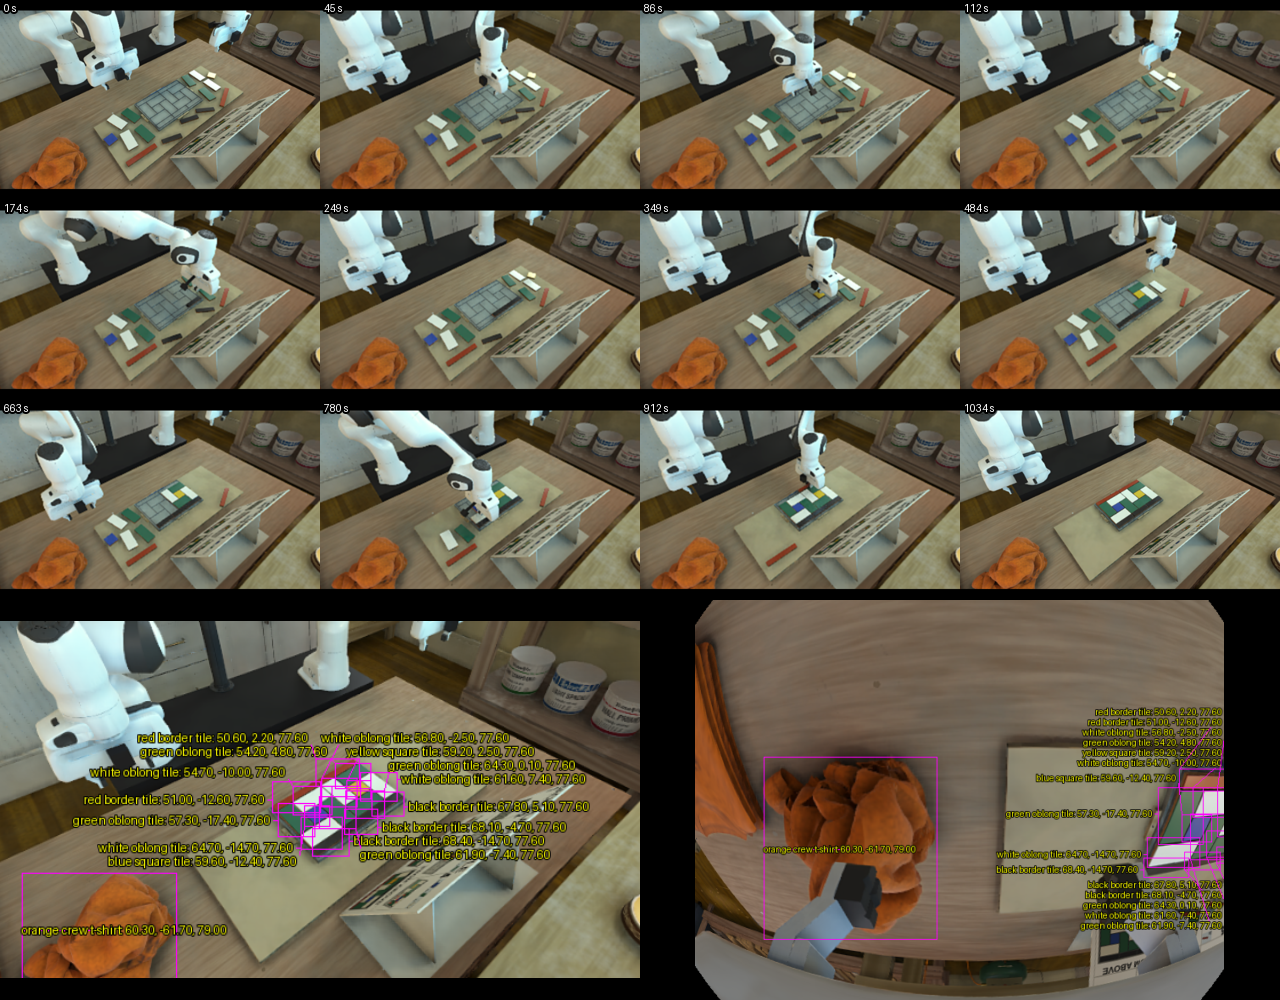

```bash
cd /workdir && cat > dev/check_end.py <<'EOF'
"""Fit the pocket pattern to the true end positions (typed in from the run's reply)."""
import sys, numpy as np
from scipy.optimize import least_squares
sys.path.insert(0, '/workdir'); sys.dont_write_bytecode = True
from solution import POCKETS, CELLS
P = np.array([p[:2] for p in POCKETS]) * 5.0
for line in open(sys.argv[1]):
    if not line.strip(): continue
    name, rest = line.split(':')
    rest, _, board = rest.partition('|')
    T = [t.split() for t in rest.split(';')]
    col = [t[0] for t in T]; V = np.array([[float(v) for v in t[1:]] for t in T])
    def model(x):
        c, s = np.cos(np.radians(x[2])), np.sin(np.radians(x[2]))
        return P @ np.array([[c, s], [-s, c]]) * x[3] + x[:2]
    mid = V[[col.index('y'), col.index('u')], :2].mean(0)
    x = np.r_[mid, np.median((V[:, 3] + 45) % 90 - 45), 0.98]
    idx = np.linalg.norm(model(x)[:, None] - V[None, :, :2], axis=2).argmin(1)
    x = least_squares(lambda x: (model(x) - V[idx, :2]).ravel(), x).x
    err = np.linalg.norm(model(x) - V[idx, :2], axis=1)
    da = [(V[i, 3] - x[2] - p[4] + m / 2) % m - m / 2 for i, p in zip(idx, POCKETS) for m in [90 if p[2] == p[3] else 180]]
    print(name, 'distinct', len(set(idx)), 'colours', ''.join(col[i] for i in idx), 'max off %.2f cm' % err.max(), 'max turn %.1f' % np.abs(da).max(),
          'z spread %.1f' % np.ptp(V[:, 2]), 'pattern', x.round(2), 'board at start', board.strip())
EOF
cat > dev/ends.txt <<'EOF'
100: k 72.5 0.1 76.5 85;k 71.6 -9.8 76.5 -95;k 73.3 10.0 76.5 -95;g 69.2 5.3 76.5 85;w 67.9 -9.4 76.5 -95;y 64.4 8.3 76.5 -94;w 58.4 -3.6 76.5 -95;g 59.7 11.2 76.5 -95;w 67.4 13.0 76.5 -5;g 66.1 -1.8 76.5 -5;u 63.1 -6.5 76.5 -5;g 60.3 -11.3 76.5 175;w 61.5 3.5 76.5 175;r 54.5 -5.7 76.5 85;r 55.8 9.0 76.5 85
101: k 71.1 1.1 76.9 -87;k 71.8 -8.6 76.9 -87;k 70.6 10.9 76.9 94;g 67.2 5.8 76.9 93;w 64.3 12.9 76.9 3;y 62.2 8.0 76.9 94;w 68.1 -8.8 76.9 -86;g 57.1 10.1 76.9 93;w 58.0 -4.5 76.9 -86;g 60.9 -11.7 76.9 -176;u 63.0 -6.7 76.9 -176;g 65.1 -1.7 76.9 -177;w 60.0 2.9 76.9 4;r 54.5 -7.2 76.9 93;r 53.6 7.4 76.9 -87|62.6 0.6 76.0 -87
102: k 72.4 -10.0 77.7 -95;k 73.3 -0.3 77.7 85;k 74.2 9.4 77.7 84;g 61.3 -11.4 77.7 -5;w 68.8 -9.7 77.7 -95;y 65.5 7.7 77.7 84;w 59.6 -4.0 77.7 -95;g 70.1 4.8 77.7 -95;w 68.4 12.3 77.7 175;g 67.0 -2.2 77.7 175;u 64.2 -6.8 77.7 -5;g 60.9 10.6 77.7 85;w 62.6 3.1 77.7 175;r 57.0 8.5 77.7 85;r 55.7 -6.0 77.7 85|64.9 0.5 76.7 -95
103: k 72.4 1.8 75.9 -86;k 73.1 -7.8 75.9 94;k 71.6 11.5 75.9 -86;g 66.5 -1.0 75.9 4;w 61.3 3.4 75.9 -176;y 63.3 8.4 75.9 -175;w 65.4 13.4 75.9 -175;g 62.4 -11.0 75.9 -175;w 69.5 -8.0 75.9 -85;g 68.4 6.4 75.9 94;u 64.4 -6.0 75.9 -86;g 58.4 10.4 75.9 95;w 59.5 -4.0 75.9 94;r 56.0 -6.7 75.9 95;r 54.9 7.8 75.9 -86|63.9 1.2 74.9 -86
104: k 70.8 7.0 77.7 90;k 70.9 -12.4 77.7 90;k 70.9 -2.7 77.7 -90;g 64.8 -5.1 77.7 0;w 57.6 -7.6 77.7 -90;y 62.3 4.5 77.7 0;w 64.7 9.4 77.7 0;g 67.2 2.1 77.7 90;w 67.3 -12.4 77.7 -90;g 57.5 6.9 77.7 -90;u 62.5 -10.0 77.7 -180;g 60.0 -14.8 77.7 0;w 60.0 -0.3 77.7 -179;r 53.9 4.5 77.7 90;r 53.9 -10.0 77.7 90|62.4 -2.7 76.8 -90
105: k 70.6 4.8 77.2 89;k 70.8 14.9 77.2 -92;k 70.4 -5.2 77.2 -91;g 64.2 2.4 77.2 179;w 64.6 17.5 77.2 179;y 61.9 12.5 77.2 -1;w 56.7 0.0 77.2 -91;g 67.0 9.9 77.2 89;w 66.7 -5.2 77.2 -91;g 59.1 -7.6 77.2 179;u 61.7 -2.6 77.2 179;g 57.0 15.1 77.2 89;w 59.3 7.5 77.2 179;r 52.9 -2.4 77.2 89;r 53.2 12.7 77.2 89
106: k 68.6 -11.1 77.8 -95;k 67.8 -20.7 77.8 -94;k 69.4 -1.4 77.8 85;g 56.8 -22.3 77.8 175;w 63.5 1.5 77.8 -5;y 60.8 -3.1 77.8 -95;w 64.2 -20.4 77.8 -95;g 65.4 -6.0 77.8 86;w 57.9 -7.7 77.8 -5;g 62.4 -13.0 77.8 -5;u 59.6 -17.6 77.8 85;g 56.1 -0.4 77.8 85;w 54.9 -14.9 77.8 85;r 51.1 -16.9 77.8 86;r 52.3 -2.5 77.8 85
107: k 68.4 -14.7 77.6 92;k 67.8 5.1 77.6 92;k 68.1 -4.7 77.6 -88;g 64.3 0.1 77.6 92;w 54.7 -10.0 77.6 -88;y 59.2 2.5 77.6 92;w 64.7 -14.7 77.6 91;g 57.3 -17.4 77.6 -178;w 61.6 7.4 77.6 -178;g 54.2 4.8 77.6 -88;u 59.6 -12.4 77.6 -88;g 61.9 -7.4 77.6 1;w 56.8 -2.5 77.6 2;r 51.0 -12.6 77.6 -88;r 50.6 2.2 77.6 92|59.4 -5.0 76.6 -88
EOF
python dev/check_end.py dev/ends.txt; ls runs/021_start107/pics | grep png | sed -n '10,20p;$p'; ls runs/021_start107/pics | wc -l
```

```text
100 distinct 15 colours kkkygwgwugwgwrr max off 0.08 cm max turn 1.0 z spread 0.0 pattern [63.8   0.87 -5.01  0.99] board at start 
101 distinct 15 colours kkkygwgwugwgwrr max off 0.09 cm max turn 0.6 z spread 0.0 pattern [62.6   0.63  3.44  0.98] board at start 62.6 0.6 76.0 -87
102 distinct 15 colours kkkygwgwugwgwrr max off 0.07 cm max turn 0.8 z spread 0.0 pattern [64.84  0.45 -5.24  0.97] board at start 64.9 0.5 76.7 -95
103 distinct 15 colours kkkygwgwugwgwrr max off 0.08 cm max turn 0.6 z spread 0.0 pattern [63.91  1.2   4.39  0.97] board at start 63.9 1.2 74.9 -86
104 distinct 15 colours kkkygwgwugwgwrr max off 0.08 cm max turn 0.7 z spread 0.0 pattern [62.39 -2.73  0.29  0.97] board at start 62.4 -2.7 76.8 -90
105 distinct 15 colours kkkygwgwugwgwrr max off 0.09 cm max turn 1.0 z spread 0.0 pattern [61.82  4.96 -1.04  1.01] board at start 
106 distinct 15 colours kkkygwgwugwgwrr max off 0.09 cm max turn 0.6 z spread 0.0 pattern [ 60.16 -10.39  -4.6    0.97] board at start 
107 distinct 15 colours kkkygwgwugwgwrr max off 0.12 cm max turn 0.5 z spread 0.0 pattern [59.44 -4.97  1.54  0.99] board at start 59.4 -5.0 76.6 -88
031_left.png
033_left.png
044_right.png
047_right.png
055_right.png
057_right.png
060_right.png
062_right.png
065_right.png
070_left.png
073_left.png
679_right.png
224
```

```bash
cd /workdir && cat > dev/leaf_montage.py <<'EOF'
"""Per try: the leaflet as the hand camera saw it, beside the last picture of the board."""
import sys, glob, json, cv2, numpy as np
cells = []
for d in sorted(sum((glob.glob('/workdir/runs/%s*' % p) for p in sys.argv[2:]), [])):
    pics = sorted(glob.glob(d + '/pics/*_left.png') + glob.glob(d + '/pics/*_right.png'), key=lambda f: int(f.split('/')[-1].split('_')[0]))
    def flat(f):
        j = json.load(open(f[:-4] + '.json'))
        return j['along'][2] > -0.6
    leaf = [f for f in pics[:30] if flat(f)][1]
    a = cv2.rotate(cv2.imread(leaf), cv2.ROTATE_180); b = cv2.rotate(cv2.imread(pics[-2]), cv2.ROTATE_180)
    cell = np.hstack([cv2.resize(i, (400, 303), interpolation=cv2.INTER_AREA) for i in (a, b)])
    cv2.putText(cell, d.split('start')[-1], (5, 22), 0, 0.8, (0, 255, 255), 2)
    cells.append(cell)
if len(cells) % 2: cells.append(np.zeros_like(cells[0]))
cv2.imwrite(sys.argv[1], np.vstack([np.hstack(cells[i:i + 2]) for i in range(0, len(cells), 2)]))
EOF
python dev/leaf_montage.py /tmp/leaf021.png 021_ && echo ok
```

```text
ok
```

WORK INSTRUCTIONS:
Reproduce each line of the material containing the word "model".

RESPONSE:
    def model(x):
    idx = np.linalg.norm(model(x)[:, None] - V[None, :, :2], axis=2).argmin(1)
    x = least_squares(lambda x: (model(x) - V[idx, :2]).ravel(), x).x
    err = np.linalg.norm(model(x) - V[idx, :2], axis=1)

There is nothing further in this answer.